Anne Holm, born Else Anne Jørgensen (10 September 1922 – 27 December 1998) was a Danish journalist and children's writer. She also wrote under the pseudonym Adrien de Chandelle.

== Career ==
Her best-known fiction book is I Am David (1963), adapted for a 2003 film; (also published as North to Freedom), which tells the story of a 12-year-old boy who escapes from a concentration camp and travels through Europe. It won the ALA Notable Book award in 1965, the 1963 Best Scandinavian Children's Book award and the Boys Club of America Junior Book Award Gold Medal.
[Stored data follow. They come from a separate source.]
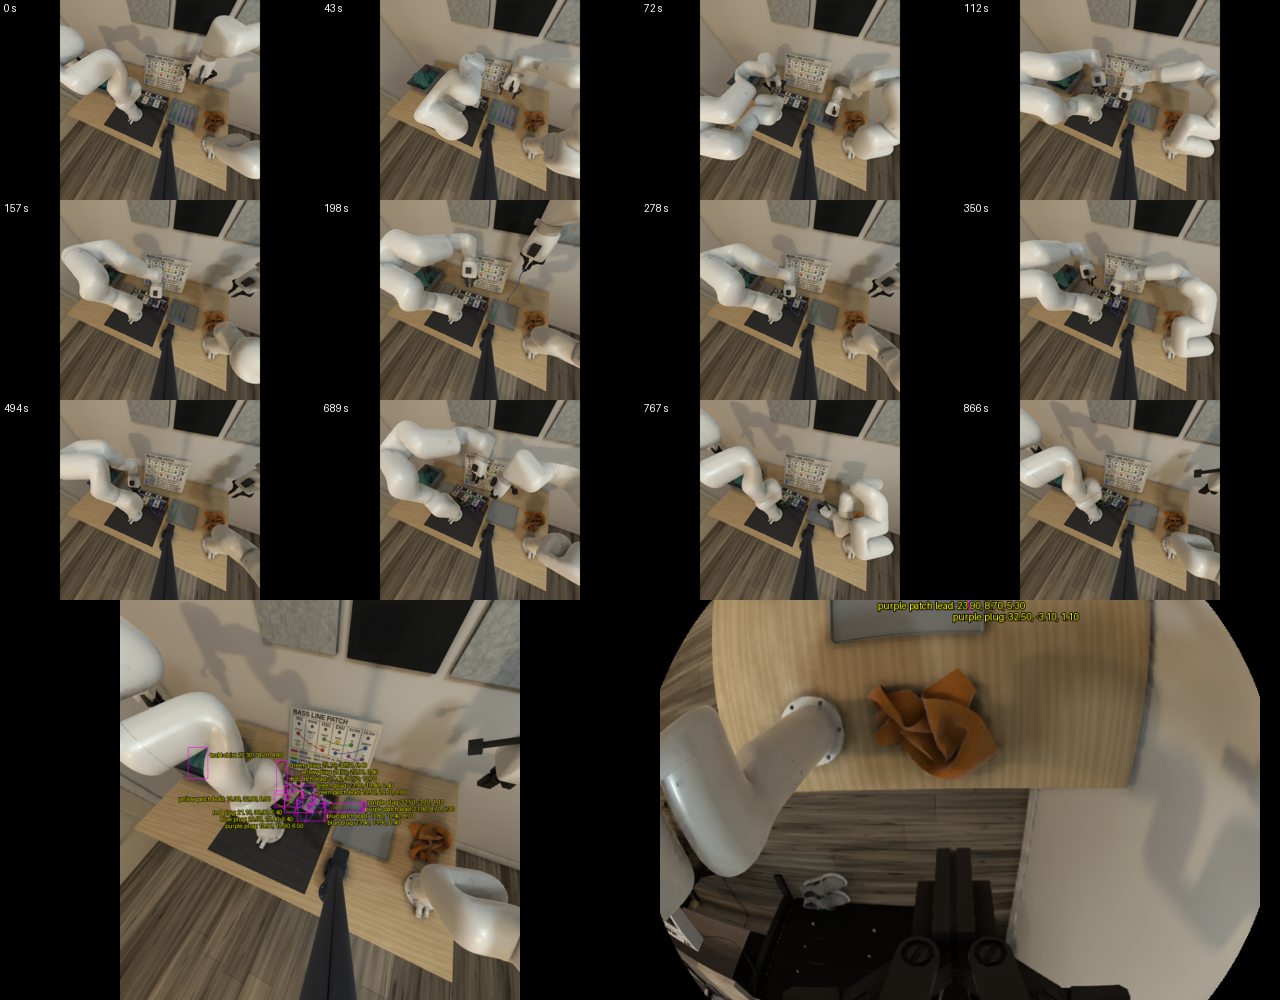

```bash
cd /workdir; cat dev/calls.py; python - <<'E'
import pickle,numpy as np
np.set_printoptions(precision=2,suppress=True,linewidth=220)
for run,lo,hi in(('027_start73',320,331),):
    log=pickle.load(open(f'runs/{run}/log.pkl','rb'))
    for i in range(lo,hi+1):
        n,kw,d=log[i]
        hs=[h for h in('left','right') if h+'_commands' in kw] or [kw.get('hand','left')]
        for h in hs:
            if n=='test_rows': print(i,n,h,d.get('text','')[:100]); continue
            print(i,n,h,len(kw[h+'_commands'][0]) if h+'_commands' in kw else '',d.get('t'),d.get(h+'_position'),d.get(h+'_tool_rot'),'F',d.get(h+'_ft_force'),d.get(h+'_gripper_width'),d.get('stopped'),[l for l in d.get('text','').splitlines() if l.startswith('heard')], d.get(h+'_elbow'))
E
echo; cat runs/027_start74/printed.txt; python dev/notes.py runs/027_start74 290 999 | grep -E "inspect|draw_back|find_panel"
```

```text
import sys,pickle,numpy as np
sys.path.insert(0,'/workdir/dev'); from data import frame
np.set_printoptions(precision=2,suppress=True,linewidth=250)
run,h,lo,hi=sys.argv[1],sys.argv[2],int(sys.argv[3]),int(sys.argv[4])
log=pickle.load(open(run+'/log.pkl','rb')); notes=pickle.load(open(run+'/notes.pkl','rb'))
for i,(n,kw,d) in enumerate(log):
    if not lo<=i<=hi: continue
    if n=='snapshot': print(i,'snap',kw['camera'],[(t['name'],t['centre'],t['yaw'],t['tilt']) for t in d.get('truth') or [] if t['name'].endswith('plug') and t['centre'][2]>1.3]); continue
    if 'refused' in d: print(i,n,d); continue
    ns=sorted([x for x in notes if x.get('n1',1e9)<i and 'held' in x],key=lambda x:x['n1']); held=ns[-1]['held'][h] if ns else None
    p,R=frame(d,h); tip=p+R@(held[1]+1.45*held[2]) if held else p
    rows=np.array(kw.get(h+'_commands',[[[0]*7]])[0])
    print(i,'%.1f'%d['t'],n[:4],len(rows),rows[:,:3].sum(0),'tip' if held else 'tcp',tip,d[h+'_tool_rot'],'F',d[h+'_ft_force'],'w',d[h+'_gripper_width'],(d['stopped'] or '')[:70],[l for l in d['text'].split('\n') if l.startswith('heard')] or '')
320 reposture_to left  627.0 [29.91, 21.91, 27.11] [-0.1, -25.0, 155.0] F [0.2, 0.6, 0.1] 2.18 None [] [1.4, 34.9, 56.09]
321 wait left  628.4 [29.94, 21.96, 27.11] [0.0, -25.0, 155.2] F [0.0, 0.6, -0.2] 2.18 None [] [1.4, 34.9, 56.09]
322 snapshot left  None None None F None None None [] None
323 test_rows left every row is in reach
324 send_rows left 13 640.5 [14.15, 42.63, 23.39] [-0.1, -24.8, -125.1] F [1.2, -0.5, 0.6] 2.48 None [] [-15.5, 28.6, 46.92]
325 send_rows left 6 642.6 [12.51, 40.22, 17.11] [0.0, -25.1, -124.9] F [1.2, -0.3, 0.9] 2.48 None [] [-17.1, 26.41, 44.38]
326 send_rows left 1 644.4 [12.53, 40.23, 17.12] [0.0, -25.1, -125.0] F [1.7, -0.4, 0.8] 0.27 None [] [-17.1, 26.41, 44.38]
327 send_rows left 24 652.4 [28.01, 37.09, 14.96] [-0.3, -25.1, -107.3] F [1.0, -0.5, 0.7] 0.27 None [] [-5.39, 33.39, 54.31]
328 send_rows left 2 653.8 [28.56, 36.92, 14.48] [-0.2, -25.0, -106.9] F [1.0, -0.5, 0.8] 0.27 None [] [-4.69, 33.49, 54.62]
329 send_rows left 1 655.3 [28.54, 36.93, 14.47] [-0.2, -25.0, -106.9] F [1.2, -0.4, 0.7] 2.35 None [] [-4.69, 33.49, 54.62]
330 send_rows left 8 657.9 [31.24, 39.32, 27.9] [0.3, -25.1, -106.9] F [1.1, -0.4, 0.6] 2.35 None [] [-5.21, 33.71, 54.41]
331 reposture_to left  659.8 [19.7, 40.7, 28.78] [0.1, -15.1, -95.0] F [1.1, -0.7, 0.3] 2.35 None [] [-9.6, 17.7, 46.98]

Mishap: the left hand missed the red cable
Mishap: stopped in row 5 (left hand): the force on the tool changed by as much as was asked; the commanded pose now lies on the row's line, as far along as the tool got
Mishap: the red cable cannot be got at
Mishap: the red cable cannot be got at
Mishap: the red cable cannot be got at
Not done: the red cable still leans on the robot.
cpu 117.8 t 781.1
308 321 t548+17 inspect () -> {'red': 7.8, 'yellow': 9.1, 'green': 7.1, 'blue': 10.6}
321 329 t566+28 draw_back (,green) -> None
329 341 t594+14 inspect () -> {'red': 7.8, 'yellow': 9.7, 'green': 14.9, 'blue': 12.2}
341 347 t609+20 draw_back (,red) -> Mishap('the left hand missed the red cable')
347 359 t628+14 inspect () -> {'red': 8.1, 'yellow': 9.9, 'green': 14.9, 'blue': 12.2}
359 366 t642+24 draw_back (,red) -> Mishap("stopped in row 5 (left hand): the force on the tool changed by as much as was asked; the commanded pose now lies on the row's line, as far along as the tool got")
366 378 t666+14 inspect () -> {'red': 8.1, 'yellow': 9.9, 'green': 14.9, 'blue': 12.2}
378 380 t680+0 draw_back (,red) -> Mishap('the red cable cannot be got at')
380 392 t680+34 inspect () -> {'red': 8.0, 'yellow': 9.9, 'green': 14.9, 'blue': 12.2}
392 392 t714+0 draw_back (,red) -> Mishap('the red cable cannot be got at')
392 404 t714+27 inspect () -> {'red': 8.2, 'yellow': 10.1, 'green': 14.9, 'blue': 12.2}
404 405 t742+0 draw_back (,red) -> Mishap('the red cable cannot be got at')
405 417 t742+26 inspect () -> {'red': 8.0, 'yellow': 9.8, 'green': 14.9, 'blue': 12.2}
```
Holm also authored Peter (1966), which tells the story of a teenage boy who time travels to Ancient Greece and Medieval England.

== Personal life ==
She married Johan C. Holm in 1949. They had a son and two grandchildren at the time of her death.

== Bibliography ==

- I Am David (1963)
- Peter (1966)
- Adam og de voksne (1967)
- The Hostage (1980)
- Grew Red (1992)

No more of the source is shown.